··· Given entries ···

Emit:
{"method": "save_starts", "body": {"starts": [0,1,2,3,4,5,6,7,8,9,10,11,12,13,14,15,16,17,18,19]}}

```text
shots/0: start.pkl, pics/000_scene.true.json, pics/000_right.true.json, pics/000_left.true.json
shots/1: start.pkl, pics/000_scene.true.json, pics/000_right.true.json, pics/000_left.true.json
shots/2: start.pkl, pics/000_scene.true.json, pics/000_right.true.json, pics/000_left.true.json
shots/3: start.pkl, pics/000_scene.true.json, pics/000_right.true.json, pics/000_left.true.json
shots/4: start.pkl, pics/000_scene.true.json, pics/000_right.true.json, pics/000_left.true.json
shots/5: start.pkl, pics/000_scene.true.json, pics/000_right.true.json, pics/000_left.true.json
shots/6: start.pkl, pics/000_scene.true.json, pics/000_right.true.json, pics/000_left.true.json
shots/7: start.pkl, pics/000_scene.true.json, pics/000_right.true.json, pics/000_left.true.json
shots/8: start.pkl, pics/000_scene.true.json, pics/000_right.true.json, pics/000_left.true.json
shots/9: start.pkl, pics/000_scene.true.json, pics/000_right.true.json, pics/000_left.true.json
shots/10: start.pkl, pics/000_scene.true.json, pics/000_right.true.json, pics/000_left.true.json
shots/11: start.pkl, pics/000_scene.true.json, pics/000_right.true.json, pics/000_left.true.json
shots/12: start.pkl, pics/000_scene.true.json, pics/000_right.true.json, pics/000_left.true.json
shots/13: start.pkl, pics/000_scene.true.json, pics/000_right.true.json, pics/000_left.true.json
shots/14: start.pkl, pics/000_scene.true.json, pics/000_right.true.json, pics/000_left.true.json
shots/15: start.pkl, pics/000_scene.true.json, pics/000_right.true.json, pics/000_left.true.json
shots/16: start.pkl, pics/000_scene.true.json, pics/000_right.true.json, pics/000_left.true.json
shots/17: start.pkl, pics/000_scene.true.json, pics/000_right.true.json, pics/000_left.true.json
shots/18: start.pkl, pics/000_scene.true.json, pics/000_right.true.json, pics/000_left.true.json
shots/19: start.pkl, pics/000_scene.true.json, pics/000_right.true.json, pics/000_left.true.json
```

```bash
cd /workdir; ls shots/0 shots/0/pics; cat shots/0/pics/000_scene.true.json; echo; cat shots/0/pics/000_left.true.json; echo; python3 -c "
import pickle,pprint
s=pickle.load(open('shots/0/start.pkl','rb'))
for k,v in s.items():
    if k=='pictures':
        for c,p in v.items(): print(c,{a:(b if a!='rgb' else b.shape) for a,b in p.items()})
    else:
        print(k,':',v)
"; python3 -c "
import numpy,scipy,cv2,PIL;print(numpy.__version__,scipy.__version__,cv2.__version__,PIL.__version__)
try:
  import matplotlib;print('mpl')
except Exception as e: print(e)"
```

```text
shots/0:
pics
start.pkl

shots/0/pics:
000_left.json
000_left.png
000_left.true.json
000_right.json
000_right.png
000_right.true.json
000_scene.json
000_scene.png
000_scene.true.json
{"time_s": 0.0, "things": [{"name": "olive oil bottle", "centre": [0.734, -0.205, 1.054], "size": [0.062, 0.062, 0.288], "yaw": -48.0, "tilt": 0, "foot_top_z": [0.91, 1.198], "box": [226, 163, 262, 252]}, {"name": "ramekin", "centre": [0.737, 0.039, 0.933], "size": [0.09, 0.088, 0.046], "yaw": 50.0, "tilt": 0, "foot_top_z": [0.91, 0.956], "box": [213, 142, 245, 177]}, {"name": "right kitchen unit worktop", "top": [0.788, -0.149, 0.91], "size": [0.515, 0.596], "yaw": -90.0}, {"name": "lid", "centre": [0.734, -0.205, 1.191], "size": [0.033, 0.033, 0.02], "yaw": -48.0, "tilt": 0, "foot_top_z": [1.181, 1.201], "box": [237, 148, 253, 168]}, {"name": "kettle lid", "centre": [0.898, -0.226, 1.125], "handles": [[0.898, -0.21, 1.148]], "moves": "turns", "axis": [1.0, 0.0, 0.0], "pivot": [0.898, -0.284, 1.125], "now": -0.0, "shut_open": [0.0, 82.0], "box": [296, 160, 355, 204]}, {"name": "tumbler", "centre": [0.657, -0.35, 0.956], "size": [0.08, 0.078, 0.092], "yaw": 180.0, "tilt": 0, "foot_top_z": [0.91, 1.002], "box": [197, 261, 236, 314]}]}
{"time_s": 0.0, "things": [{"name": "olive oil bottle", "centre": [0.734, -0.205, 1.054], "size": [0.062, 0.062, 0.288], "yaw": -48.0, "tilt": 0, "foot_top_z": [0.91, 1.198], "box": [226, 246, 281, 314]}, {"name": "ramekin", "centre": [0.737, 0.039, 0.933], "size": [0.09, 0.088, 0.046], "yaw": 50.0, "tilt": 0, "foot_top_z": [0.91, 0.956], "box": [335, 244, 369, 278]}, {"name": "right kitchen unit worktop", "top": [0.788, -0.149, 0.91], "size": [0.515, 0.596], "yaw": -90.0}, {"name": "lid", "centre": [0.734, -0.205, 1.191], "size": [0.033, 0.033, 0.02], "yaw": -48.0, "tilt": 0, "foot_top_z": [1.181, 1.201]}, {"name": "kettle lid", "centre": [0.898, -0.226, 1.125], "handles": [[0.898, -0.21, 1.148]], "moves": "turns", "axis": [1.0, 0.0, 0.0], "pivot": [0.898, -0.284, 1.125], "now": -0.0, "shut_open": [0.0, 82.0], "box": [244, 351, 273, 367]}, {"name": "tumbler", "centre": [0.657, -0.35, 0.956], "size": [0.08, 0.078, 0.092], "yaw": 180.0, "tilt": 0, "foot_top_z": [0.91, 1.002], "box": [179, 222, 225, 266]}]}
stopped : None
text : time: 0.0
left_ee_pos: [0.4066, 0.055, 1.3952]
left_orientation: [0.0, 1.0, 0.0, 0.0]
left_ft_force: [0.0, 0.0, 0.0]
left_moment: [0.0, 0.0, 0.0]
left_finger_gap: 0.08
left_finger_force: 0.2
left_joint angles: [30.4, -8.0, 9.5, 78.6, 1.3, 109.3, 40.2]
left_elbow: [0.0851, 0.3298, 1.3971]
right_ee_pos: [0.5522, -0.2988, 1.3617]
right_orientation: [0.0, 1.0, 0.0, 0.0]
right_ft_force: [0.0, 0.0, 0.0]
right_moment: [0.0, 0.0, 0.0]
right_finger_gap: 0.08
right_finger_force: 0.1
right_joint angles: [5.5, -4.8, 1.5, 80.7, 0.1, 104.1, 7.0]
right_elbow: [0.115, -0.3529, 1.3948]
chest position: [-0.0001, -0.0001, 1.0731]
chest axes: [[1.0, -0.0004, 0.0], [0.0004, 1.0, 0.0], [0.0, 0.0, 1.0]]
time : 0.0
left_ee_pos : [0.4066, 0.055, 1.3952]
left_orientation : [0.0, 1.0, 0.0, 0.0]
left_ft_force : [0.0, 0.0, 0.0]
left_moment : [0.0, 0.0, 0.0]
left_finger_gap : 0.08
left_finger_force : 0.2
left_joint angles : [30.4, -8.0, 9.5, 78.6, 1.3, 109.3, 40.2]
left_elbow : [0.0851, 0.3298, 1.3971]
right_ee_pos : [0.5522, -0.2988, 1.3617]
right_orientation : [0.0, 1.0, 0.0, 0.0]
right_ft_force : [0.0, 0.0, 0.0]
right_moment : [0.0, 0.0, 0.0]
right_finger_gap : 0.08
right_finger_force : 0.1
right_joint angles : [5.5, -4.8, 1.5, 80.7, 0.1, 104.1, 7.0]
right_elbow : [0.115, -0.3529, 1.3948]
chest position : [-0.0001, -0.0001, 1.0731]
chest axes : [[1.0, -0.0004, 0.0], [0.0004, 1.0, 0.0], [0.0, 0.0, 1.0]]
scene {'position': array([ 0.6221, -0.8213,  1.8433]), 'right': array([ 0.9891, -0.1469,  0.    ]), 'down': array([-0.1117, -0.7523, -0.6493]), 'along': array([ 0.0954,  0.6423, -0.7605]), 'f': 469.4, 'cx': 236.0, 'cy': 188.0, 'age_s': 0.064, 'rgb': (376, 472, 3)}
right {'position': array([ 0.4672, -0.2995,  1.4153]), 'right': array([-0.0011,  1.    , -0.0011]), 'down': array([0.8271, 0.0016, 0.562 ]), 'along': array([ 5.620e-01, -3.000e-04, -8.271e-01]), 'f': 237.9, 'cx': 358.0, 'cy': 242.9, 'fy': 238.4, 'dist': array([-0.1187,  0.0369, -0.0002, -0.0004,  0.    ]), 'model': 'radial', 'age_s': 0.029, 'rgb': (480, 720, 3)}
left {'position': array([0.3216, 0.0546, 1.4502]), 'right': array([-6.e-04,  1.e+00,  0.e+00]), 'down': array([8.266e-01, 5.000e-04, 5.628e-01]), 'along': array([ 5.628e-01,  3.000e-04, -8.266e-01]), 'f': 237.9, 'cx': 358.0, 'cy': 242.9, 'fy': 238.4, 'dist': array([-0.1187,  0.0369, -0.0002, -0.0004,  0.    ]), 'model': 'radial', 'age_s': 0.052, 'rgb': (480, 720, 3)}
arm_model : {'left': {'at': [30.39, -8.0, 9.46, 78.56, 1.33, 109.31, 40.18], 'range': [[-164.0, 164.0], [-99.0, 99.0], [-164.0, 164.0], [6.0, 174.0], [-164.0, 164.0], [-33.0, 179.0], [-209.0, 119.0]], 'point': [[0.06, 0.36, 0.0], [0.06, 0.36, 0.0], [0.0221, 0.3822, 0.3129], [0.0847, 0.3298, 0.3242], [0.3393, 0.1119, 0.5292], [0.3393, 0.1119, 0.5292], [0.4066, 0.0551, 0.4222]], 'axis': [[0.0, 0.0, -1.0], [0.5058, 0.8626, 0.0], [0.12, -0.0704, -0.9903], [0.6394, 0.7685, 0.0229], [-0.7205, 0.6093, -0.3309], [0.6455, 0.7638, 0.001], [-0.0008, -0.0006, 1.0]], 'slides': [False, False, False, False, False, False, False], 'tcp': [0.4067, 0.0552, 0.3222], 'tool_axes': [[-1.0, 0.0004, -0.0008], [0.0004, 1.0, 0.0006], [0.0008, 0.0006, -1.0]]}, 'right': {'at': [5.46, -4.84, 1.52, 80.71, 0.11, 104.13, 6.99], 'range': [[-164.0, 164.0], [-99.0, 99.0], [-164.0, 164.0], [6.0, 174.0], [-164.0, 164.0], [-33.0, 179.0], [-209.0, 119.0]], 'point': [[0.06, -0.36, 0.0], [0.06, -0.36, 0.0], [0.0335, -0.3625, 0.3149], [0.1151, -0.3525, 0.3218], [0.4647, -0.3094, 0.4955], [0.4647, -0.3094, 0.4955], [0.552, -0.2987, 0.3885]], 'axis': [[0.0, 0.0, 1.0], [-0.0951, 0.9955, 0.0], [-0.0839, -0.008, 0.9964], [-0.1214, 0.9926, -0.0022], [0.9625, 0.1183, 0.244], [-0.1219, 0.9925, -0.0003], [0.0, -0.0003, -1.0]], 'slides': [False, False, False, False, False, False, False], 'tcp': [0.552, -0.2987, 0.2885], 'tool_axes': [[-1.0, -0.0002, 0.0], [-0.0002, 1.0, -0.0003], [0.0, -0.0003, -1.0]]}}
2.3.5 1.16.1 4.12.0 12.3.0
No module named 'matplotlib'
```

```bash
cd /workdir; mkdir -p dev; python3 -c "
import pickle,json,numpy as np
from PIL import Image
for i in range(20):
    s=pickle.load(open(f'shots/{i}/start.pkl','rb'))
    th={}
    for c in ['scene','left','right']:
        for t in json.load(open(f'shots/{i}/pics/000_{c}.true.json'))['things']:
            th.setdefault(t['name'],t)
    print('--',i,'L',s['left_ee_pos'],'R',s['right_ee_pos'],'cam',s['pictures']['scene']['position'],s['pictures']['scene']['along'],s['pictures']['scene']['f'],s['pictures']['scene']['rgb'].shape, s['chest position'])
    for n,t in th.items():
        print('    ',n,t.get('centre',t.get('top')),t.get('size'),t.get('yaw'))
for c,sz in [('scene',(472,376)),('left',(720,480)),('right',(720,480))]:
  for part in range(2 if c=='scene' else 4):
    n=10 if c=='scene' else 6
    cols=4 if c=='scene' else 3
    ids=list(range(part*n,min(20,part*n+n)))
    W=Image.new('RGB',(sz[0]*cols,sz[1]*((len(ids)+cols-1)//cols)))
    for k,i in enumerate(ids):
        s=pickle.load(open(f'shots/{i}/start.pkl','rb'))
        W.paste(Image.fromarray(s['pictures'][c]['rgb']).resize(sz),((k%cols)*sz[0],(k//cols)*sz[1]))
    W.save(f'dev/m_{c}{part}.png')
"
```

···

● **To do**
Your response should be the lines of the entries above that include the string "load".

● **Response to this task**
s=pickle.load(open('shots/0/start.pkl','rb'))
    s=pickle.load(open(f'shots/{i}/start.pkl','rb'))
        for t in json.load(open(f'shots/{i}/pics/000_{c}.true.json'))['things']:
        s=pickle.load(open(f'shots/{i}/start.pkl','rb'))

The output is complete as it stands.